Fiction Chronicle
Short stories aren't novels—they're shorter. Short stories snatch at life and give us only a concentrated episode or several moments—or thin out an epic chronicle to the bareness of a Bible parable. The point in either case is that this quick read (done at a sitting, as Poe insisted) isn't just a crumb from a loaf; it's a round bagel with a mysterious hole of implication, a tale whose strength, as William Trevor says, “lies in what it leaves out just as much as what it puts in”—quite a different thing. Writing short stories is a high and special art, and only some novelists are good at it; most are not. Many great writers are better when they write briefly than when they don't. Faulkner, who wrote well either way, thought it was harder to write a good short story than a good novel. In a novel, he said, “you can be more careless; you can put more trash in it, and be excused for it. In a short story that's next to a poem, almost every word has got to be almost exactly right.”
Just the same, we are likely to rank the accomplished short story writer under the novelist. We meet short stories in quickly thrown out magazines, while novels, though they used to appear in installments in monthlies or weeklies, now come to us directly in the presumably permanent form of expensive books. It may be years before a story is gathered up with others in a book. Meanwhile, a story seems less serious than a novel even when exhibited in that high chic showcase, the New Yorker—sandwiched between fact pieces and cartoons and hyperbolic ads for Versace clothes or Absolut vodka—reading for the odd moment, or to pass time in a dentist's waiting room, or on a plane. How often I have tried vainly to find again, in copies of the magazine still around the house, some jewel by William Trevor, Mavis Gallant or Alice Munro, all three of whom have appeared there regularly! This master and these two mistresses of short fiction have also reprinted their stories in periodic small collections—some of these already out of print—but only in a late gesture have decided to wrap up a parcel the size of a big novel—Gallant and Munro just now, Trevor four years ago (The Collected Stories, Viking, 1992, 1,261 pages). Trevor and Gallant are both in their seventies, and there is a finality implied by their “collected.” But Gallant's title is disingenuous; her chosen fifty-two are about half of her stories already in print. Trevor's eighty-seven stories written over thirty years seemed a more final gesture, but as long as this compulsive writer lives his record is under revision, and a supplementary dozen are now presented. Munro, at sixty-six, is only a little younger, and her stories, too, have been massing behind her for as long as Trevor's and Gallant's; her “selected” admits the existence of at least as many again elsewhere, and more still to be written.

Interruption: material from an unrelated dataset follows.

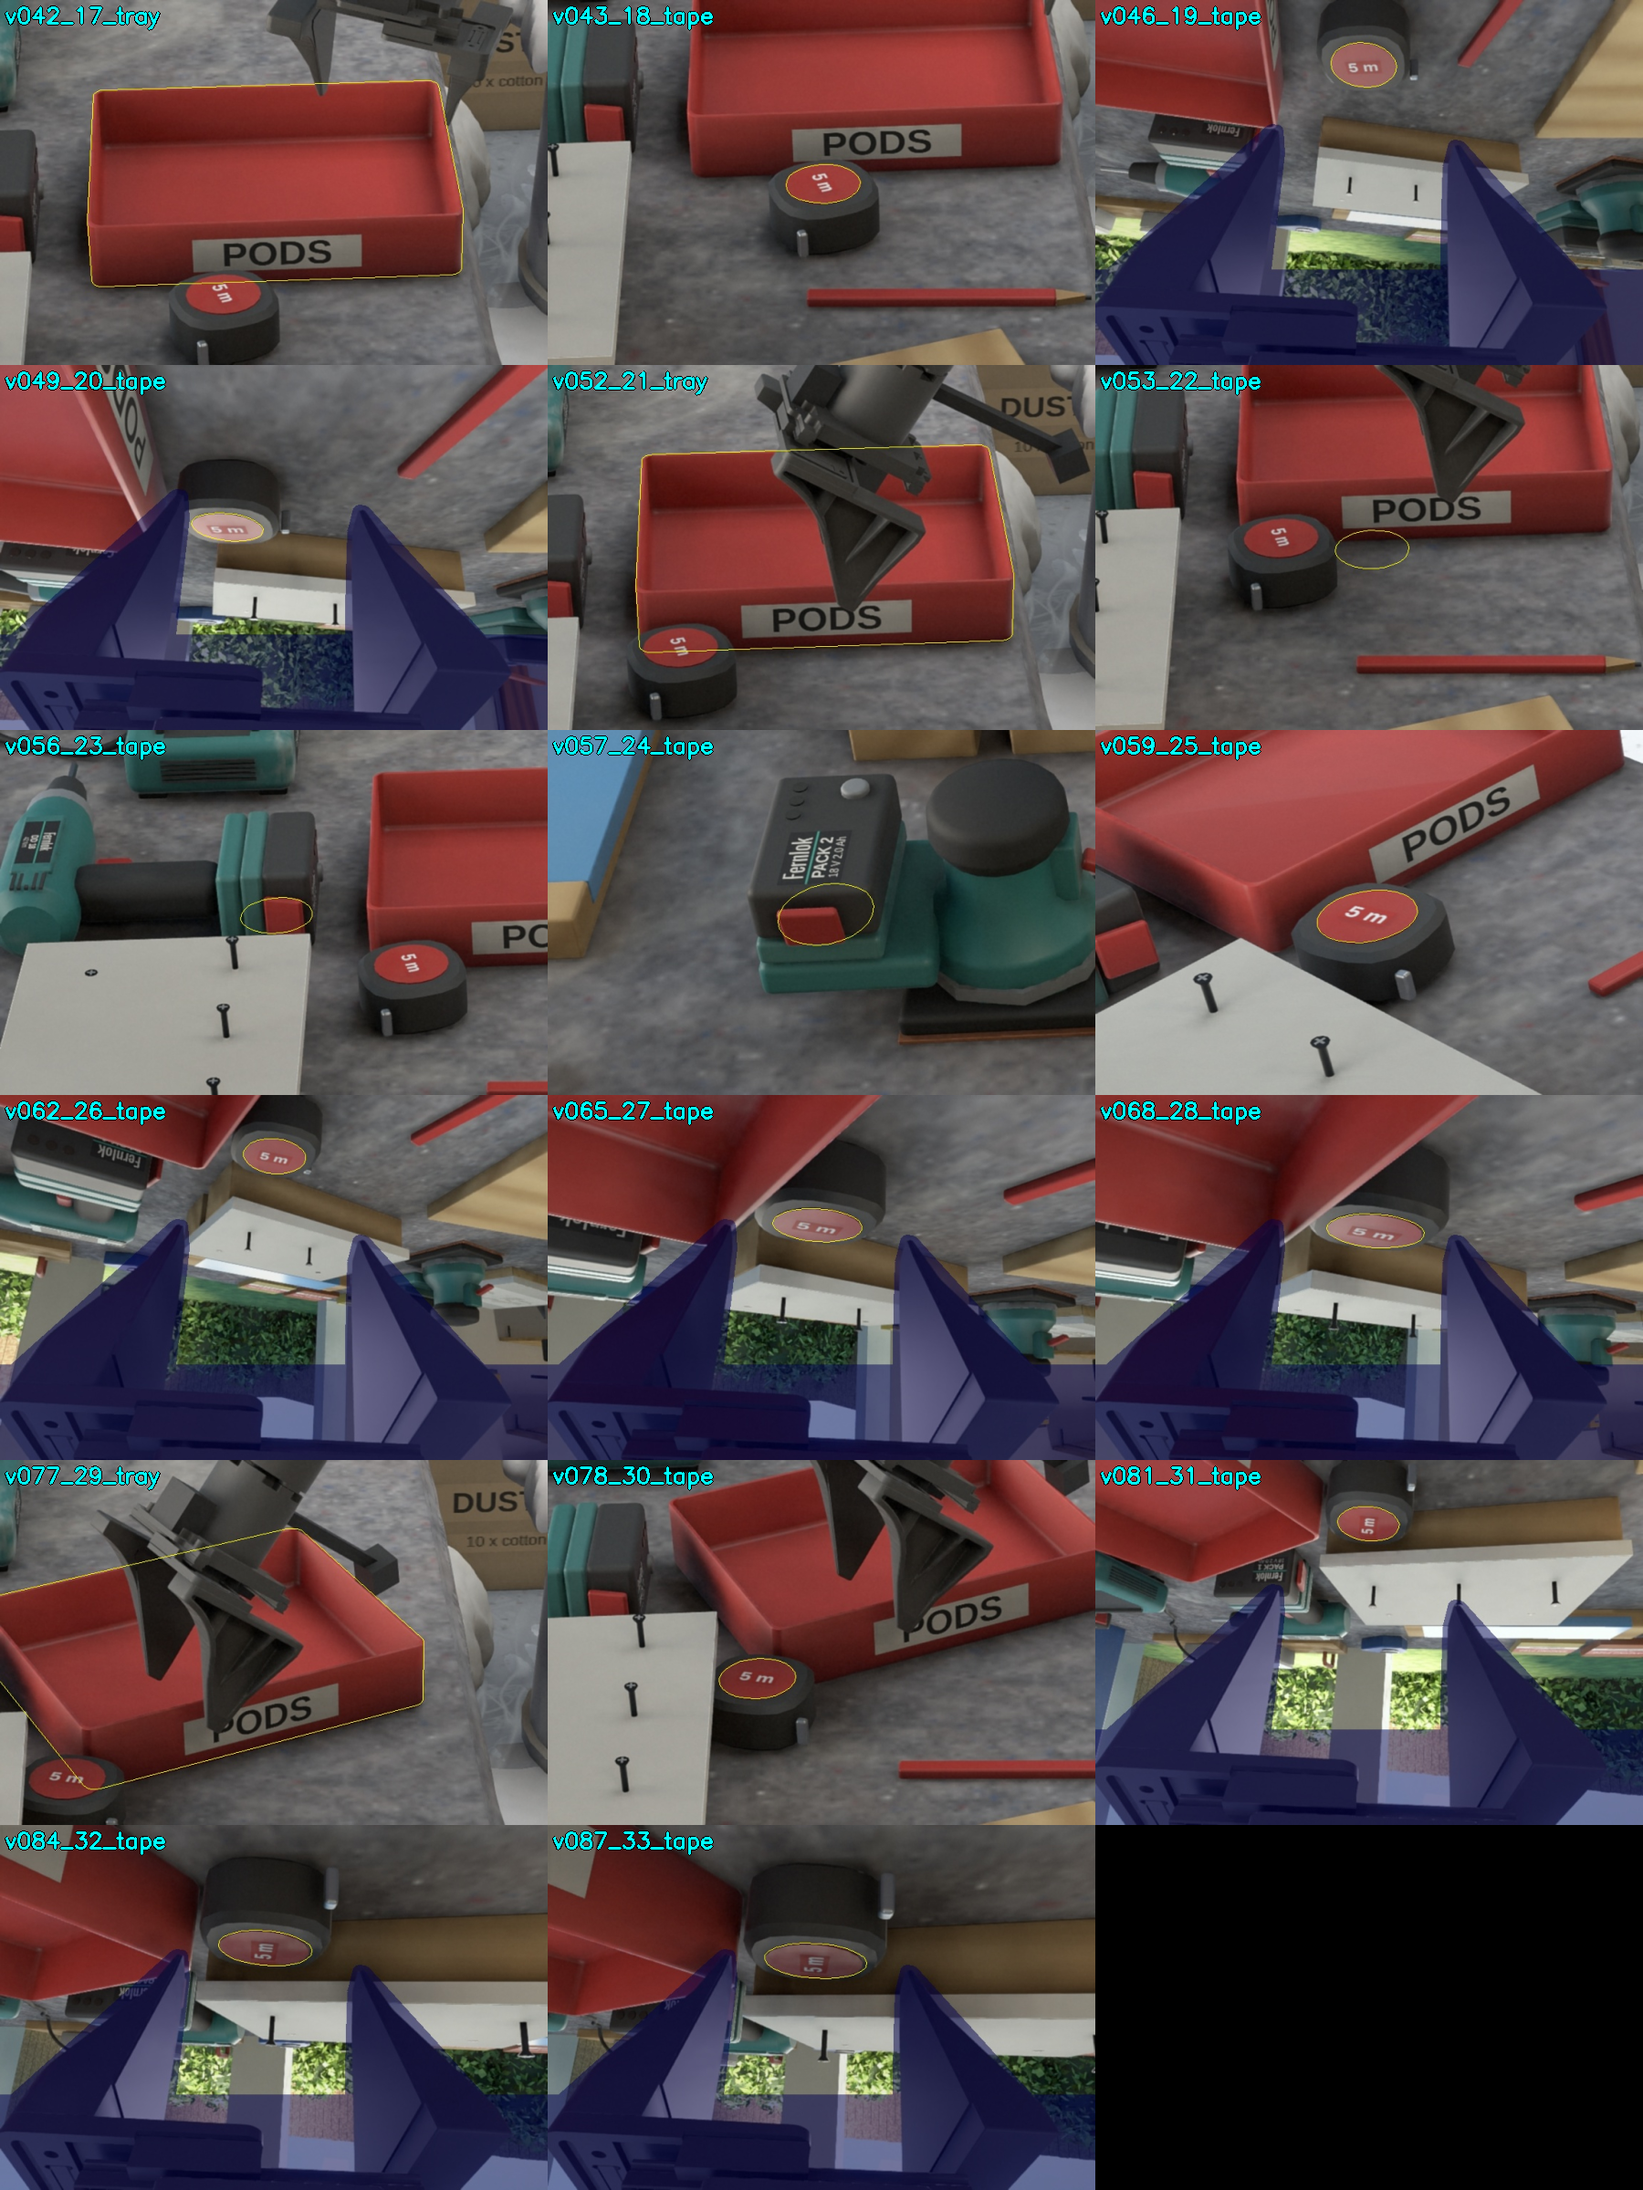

Perhaps, says Gallant, stories shouldn't really come at a reader all at once. She calls her own heavy book an object “fit to press cucumbers,” and warns, “[s]tories are not chapters of novels. They should not be read one after another as if they were meant to follow along. Read one. Shut the book. Read something else. Come back later. Stories can wait.” So they can—though dips and departures make it possible, in the end, to see how the writer has defined herself, sometimes successfully and sometimes less so. Trevor's big book contained no such warning. But dipping in and going away and coming back to read one and then another of the stories in it provided the opportunity of discrimination. Some were among the best ever written, some trivial exercises. Looking back at his comprehensive volume puts the new stories—a few unimpressive, a few very good, and one a masterpiece—into the frame of his decided achievement. By this process you can come to think of him, as of Gallant and Munro, the way you think of Chekhov, Maupassant, James, Lawrence, Joyce, Hemingway, or whomever you put on your list of the greatest.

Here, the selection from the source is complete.